Et rayé vert et blanc, ça vous plairait ?
Ainsi, les Bleus ont joué en rouge à Malaga, avec une réussite plutôt moyenne... Un petit événement en soi, puisque les 311 derniers matches de l’équipe de France se sont déroulés en bleu ou en blanc, les fantaisies se limitant aux chaussettes. Mais si les marchands de textile de la marque aux trois bandes se croient originaux, ils se trompent. En effet, mieux que le maillot rouge, les Bleus avaient testé le maillot rayé vert et blanc, fruit des amours improbables de la tunique du Celtic et de celle de la Juve. Bien sûr, c’était il y a longtemps, à l’occasion d’une Coupe du monde jouée en Argentine. C’était le 10 juin 1978 à Mar del Plata, pour le dernier match du premier tour, entre la France et la Hongrie. Une sorte de match amical, les deux équipes étant éliminée après avoir perdu leurs deux premiers matches contre les Italiens et les Argentins.
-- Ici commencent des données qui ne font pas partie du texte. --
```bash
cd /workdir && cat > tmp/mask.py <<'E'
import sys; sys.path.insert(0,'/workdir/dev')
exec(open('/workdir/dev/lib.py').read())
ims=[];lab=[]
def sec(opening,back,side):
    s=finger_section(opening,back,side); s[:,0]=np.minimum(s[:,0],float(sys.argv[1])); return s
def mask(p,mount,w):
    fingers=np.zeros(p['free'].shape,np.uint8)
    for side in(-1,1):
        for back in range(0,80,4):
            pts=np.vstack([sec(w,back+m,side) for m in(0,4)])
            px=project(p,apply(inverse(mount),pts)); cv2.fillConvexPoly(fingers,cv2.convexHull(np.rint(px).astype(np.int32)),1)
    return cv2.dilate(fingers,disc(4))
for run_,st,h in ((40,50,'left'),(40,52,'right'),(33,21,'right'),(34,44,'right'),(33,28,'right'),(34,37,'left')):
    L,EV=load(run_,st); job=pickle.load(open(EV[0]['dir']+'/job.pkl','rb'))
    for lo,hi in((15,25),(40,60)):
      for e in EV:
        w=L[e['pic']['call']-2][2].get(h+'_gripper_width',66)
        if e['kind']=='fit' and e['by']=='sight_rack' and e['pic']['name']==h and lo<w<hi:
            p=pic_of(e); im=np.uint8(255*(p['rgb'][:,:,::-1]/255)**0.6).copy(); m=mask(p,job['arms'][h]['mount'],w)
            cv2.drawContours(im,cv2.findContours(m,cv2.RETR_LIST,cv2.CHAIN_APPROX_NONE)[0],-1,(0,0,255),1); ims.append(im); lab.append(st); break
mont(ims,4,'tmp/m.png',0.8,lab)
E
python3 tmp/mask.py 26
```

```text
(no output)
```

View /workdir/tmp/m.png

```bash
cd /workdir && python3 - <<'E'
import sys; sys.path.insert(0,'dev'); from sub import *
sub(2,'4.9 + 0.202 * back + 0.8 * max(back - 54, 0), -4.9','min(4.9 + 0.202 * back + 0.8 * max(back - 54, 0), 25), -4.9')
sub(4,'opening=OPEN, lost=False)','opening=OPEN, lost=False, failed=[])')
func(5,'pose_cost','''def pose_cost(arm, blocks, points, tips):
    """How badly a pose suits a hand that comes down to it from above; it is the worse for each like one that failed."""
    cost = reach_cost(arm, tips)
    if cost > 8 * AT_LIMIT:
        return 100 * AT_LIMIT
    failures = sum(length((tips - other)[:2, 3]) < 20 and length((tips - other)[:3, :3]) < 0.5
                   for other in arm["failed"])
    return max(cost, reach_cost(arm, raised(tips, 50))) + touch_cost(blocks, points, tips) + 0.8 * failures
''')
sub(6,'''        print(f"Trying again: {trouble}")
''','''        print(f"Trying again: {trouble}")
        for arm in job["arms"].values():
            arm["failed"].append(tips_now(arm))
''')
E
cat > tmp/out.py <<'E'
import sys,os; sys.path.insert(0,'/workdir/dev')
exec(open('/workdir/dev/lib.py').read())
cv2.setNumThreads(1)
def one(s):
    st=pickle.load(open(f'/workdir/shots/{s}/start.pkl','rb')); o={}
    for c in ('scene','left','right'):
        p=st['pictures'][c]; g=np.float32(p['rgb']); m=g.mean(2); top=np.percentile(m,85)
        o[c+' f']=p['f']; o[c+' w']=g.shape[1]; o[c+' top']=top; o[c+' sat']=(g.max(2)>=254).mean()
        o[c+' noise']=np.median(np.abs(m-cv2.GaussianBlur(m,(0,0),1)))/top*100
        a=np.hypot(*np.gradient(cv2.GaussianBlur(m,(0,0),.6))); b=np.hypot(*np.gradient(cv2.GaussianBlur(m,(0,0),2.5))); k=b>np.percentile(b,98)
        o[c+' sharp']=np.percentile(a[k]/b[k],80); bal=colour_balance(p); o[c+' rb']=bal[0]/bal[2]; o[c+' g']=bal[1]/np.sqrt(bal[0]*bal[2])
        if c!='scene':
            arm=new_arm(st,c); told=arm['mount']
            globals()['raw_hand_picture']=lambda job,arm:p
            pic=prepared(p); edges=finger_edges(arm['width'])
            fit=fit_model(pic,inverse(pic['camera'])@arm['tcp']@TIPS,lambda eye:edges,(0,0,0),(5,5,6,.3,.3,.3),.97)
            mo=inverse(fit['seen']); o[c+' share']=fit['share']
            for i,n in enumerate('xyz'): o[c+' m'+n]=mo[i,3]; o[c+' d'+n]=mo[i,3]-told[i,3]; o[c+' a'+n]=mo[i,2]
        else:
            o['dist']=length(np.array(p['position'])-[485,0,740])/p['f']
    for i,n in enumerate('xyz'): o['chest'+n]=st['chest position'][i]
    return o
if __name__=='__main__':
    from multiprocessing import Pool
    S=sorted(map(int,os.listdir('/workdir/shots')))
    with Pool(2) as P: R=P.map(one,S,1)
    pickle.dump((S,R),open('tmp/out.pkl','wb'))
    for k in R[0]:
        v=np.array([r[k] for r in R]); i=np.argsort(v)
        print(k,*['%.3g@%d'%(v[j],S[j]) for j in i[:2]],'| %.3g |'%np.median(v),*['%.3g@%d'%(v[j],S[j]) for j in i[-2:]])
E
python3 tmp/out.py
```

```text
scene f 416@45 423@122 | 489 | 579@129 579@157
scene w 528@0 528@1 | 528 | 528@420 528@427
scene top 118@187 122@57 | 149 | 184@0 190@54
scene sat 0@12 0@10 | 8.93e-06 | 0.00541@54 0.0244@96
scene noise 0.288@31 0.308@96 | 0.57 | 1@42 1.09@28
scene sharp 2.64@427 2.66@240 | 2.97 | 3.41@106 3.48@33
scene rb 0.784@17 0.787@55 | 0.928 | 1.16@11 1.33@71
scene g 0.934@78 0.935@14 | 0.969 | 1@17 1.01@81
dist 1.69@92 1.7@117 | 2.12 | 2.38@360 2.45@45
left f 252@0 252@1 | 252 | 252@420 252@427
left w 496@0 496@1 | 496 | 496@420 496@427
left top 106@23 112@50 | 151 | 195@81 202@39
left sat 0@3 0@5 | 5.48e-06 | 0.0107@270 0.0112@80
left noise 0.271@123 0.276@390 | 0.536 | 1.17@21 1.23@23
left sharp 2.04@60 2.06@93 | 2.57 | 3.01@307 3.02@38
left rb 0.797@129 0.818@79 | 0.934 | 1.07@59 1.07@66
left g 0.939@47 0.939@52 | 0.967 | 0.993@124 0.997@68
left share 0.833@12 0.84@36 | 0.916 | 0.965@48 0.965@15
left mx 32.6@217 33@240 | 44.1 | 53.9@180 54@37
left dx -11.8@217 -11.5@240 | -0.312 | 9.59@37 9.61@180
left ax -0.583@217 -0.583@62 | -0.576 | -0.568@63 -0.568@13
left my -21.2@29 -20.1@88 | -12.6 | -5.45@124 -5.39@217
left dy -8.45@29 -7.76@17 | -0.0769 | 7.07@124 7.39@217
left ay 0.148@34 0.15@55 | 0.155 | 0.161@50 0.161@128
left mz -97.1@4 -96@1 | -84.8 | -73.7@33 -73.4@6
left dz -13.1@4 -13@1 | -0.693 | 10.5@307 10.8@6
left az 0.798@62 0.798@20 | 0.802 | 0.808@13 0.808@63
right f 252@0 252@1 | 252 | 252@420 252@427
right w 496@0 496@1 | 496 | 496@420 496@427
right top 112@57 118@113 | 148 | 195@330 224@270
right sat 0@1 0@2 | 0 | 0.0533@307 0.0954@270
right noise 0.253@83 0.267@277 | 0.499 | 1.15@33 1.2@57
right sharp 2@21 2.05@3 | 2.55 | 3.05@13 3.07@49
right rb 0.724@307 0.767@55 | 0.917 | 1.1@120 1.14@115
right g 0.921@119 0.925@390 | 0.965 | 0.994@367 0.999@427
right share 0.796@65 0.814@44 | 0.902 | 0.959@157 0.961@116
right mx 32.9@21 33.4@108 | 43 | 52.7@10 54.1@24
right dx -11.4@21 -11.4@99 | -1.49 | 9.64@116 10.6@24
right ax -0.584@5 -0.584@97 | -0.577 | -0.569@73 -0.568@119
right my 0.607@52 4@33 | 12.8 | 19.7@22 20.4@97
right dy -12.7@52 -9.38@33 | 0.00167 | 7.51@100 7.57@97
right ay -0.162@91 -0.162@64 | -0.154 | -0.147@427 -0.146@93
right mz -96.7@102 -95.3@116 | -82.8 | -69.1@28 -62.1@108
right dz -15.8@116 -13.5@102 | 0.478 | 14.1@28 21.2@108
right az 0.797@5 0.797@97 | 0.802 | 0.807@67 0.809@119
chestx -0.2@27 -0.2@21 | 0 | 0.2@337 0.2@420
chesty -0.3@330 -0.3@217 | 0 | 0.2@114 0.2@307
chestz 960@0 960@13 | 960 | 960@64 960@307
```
Persuadés que les Hongrois vont jouer dans leur maillot rouge habituel, les Français arrivent avec un jeu de maillots blancs. Erreur. La Hongrie joue en blanc, et la France aurait dû se présenter en bleu. L’intendance de l’époque étant restée au stade de l’amateurisme cher au président Escalettes, les maillots bleus sont restés à l’hôtel. Pas le temps d’aller les chercher. Il ne reste qu’une seule solution : se faire prêter les maillots de l’équipe locale, celle de Kimberley. Sous cette tenue parfaitement folklorique, les Bleus gagnent leur seul match du Mundial argentin, Christian Lopez marquant même son premier et dernier but en sélection.

Compte tenu de la mode des maillots vintage, on pourrait donc suggérer à Adidas de ressortir le maillot vert et blanc Kimberley 78. Attention, il se porte très serré.

La Seleccion sans domicile fixe
Si les Bleus ne s’aventurent que rarement hors de Saint-Denis pour leurs matches à domicile, il n’en est pas de même de la sélection espagnole. Si l’on regarde les cinq dernières années, depuis janvier 2003, le contraste est frappant : au sud des Pyrénées, l’itinéraire des coéquipiers de Raul ressemble au programme d’un candidat à la présidence de la République. En 33 matches, 19 villes ont été visitées (presque autant que de clubs en Liga), dont 15 une seule fois, d’Albacete à Malaga en passant par Badajoz, Getafe, Salamanque, Murcie ou Cadix. Madrid (6 fois) arrive en tête devant Valence (4) et cinq villes à deux matches (Elche, Gijon, Santander, et les îles Canaries avec Las Palmas et Baléares avec Palma de Majorque). Barcelone la Catalane ne figure qu’une fois, alors que Bilbao la Basque et Séville l’Andalouse n’apparaissent pas.

Les Bleus, en quarante rencontres, sont restés dans leurs pantoufles de Saint-Denis à 26 reprises, ne s’aventurant en province (devant des vrais supporters) qu’à Lens (trois fois), Saint-Étienne et Montpellier (deux fois), Lyon étant aussi mal loti que Sochaux, Metz, Rennes, Nantes et Auxerre (un match) alors que Bordeaux et Marseille ne figurent même pas sur la liste. Et encore faut-il tenir compte de l’exil provoqué, à l’automne, par la Coupe du monde de rugby. Si les Bleus imitaient les Espagnols, on les verrait parfois à Nice, à Toulouse, à Strasbourg, à Nancy ou à Bastia.